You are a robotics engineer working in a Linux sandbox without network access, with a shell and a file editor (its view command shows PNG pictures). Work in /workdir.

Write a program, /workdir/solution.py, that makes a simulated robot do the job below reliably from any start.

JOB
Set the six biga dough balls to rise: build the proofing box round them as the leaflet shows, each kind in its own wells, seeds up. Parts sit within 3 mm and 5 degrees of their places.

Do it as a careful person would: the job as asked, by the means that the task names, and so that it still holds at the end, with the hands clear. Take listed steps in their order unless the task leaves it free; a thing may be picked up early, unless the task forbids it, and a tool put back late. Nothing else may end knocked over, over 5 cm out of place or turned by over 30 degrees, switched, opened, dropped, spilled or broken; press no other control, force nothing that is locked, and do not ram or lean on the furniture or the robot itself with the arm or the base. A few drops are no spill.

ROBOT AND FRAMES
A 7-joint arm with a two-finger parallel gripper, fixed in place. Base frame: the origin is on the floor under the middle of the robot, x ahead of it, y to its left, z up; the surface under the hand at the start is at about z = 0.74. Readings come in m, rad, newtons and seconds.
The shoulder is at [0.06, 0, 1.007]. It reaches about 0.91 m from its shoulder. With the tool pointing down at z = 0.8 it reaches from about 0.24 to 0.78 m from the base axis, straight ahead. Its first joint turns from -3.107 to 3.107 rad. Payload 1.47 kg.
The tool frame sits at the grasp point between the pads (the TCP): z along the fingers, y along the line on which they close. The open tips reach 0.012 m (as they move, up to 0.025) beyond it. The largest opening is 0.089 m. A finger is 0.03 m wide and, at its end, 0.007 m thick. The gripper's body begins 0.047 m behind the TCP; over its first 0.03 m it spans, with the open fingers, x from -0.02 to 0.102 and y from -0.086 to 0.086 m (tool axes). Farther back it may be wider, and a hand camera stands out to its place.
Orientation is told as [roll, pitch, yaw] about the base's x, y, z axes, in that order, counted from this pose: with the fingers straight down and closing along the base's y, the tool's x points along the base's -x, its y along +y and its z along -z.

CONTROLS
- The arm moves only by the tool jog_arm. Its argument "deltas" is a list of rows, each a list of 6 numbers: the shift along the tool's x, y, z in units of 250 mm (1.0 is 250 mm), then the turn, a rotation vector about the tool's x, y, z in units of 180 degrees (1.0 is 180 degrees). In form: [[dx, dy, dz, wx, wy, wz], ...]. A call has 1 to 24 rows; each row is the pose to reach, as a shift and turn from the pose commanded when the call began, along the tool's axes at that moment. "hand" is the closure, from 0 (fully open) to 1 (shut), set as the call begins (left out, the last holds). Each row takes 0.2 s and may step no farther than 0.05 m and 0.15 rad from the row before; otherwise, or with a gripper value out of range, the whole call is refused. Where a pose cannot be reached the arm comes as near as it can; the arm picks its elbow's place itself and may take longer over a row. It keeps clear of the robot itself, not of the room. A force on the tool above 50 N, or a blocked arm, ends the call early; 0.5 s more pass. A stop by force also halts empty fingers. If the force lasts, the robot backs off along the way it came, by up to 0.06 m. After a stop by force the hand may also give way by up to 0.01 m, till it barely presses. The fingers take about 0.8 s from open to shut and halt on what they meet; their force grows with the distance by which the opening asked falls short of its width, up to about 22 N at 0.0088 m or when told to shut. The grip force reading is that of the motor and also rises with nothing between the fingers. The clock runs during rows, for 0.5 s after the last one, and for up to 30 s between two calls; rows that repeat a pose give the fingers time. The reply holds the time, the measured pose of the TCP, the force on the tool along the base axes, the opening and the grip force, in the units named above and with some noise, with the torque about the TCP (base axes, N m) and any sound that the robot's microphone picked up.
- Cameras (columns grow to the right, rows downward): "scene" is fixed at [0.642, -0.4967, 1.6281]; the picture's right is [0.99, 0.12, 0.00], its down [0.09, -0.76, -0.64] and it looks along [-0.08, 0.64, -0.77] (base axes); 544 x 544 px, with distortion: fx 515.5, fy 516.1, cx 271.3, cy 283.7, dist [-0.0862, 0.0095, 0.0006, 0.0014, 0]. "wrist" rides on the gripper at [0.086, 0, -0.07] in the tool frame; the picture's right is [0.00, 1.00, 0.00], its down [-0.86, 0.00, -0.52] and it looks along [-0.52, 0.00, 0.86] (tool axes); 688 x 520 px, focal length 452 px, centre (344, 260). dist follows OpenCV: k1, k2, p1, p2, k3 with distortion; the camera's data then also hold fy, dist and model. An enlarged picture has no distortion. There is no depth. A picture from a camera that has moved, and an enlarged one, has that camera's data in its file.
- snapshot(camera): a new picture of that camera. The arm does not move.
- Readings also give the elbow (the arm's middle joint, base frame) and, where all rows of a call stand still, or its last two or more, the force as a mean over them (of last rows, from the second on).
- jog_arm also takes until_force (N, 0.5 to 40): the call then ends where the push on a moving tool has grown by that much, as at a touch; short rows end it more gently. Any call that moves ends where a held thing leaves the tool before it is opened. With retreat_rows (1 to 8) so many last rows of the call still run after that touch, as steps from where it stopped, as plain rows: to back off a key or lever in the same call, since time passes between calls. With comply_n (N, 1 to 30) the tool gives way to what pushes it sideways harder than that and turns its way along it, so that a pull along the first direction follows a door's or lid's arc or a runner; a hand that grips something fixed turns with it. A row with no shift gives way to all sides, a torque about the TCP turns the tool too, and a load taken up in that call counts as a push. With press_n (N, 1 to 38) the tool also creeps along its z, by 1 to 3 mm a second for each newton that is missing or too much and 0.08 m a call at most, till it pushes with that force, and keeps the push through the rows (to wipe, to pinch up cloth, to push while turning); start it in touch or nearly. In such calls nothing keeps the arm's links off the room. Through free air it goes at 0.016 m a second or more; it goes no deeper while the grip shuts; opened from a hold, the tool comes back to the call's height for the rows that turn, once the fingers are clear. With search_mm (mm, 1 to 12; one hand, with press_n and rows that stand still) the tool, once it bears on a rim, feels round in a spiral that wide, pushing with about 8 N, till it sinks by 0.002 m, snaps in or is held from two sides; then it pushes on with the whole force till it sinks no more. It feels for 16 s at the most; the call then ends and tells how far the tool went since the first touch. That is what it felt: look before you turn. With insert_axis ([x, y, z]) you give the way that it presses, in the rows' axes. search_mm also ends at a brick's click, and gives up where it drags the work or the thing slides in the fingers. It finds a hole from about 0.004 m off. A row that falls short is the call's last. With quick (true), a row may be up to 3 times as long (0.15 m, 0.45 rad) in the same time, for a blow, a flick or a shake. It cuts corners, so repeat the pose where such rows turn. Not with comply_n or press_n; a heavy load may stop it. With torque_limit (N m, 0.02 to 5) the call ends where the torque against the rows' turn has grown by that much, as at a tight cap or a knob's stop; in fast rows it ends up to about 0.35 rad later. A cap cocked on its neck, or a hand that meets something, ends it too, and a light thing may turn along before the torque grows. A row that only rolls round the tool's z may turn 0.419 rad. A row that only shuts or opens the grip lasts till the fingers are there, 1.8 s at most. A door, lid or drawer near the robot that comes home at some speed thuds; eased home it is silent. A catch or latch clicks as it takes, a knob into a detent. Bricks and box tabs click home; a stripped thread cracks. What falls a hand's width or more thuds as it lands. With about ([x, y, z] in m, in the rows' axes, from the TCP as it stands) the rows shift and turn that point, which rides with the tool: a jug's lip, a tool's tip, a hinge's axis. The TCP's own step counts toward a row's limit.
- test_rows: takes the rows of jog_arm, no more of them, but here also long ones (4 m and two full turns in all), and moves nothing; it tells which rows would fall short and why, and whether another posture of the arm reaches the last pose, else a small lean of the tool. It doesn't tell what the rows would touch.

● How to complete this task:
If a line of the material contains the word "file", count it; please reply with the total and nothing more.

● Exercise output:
2